I’m going to let you into my head for one scene in Rainmaker, only because I think you might find it entertaining to be there. We’re talking John Byrd’s head and not Starbuck’s head, though. We’re talking about the climax, where Lizzie chooses File.
More so than the other characters, and like John Byrd, Starbuck lives in his stories. And I say that Starbuck has an intuitive, though not literal, understanding that he lives inside a story. Everything’s a story to Starbuck: he sketches them and spins them as spiders do their morning webs, simply as a foregone aspect of the progression of time. Now: Starbuck feels, in his heart, that he’s simply a character in a greater story, though he could never describe it as simply as that. And he knows full well that this is the climax.
The “lonely as dying out there” he describes is the life outside the story. For Starbuck, it’s not riding across the range and looking for new marks to sell his half-baked schemes to. That was never written by the author. In fact, the “out there” is a limbo that characters waver into when the reality of the stage fails them.
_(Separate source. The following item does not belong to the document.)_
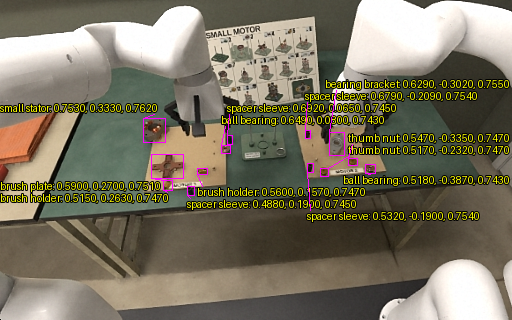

They fade, like old soldiers or watercolors left in the sun, into Something That Happened once upon a time, as acquaintances whose smiling faces have been superimposed over one another, over years and years of imperfect remembrance.
That is “out there.” It is the lack of story, the end of importance, a place that smells of mothballs and dirt and purgatory. Starbuck could never explain these things in those words, but he knows that smell. It is the opposite of Being.
And that is the way that John Byrd plays the rejection of Lizzie. “Will you come with me?” is not asking, “Will you come into my wagon and ride across the panhandle with me?” Rather, it’s “Will you step outside the black-and-white confines of this story with me to create another story?” Lizzie’s rejection sentences Starbuck to the thing he fears most: eventual irrelevance.
Too collegiate-sounding? Well, in this convoluted curly head of mine, I’m telling you straight up that it’s got about twenty times more raw emotional power for me than the literal, simple interpretation of the scene. With this interpretation, I’m an emotional train wreck by the end of the scene. Starbuck riding off into the sunset just didn’t get John Byrd there. Death of story did.
Process: it’s a funny thing. That’s my story, and I’m sticking to it.